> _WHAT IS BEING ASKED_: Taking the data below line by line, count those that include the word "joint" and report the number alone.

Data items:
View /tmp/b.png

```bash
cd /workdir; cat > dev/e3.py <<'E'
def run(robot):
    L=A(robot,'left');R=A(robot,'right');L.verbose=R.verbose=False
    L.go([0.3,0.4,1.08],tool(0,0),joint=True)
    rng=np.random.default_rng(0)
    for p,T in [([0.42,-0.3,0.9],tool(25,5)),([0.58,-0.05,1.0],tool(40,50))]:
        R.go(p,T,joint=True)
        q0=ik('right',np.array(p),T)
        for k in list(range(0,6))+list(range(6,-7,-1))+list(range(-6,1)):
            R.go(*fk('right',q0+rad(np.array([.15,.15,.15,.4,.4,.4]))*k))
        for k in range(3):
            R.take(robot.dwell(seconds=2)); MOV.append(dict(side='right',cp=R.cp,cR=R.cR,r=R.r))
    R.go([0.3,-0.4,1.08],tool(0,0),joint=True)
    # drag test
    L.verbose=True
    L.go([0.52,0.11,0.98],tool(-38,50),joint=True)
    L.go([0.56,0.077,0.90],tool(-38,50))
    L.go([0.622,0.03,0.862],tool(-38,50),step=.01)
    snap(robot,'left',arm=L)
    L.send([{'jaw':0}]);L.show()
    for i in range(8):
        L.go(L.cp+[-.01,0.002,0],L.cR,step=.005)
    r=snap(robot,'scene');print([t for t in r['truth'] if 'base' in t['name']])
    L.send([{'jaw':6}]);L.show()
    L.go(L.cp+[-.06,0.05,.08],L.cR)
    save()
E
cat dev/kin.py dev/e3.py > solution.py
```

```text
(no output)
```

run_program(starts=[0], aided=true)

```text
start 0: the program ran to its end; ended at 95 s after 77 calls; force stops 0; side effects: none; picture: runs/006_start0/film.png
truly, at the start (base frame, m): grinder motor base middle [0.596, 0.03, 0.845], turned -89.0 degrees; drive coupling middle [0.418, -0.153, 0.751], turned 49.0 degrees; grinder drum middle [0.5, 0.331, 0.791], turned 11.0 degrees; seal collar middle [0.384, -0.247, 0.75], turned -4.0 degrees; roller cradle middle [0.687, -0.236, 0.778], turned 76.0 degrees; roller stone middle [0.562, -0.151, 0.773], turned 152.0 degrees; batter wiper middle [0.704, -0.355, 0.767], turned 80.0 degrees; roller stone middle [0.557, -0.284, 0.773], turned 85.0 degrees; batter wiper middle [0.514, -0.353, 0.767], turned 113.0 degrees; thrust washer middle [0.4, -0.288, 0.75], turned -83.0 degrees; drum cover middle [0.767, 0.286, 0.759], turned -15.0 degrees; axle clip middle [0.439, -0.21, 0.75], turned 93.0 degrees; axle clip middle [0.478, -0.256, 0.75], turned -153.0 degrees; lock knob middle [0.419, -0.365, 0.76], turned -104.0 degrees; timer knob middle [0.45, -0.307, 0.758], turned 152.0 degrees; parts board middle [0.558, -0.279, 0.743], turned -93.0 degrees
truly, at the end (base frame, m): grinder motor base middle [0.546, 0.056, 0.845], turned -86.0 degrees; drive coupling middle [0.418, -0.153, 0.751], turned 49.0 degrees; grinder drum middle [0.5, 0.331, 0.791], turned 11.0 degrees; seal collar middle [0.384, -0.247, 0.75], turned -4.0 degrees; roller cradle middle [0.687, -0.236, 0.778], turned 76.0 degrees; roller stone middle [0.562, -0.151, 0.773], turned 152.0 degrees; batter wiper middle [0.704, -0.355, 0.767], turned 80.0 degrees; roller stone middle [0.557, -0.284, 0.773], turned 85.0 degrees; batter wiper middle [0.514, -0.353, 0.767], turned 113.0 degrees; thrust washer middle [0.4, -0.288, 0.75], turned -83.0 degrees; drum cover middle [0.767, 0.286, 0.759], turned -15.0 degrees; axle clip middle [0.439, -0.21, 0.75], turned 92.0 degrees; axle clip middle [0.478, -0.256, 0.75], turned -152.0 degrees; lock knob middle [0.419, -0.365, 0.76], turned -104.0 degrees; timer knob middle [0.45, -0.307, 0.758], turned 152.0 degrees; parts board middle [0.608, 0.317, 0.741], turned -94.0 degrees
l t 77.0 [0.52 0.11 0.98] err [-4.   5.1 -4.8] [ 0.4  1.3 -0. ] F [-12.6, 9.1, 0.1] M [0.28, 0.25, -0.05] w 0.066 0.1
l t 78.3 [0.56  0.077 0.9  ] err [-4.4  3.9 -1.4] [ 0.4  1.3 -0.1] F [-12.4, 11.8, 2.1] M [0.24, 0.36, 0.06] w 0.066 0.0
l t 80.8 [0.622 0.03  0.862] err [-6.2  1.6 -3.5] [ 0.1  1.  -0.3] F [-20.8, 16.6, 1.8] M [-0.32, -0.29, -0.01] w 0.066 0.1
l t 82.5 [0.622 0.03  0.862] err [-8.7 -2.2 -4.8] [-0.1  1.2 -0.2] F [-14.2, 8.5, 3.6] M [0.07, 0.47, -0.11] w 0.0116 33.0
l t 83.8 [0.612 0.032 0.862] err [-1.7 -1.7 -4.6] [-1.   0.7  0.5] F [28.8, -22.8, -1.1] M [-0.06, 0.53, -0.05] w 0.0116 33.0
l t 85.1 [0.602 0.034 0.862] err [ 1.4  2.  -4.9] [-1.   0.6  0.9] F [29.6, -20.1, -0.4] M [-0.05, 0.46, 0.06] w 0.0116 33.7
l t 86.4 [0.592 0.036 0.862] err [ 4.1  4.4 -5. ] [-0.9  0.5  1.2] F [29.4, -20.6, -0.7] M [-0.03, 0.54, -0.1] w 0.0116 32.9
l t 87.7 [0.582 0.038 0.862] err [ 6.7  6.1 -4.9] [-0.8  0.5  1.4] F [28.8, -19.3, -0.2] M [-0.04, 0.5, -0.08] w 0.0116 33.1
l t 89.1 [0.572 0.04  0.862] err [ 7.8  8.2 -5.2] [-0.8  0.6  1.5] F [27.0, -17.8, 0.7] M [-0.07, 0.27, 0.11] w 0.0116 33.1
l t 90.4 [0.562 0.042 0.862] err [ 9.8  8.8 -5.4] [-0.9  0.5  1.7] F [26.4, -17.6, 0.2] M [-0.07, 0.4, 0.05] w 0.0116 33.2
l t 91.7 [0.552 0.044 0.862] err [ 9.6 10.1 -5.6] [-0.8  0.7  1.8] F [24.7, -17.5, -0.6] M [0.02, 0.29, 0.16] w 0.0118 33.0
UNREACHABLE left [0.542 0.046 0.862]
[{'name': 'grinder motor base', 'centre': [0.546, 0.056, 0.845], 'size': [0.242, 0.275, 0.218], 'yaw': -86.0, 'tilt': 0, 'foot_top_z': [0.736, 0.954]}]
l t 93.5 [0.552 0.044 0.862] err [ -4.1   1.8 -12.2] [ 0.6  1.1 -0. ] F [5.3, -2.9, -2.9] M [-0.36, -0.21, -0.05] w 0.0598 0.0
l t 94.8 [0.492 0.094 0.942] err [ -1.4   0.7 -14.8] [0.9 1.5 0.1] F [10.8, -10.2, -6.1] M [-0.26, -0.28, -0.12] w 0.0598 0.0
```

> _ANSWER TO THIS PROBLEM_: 4